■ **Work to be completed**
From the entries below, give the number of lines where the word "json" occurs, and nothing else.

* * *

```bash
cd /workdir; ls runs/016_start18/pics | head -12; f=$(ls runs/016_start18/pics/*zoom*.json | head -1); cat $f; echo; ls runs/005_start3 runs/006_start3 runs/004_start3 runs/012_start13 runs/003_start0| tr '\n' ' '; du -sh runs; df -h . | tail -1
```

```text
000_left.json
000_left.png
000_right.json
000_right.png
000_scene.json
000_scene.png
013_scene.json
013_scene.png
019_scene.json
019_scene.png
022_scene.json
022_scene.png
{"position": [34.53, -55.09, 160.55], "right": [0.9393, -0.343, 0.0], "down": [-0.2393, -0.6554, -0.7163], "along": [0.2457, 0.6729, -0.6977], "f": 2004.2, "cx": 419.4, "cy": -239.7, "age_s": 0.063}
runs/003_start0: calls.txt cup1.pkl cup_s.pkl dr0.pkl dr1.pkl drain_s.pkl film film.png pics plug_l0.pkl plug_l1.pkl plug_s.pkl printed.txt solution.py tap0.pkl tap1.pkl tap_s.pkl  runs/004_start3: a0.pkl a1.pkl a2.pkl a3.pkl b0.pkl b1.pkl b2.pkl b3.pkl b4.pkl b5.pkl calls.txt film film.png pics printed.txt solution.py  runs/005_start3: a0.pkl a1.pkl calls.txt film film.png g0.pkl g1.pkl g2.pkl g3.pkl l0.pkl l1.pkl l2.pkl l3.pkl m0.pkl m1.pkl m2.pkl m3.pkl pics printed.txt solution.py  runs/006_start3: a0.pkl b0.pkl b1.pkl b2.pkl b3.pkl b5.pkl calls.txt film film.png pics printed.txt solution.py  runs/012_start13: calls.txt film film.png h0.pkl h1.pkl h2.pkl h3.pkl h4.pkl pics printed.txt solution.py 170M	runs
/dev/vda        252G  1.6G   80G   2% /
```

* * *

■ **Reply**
7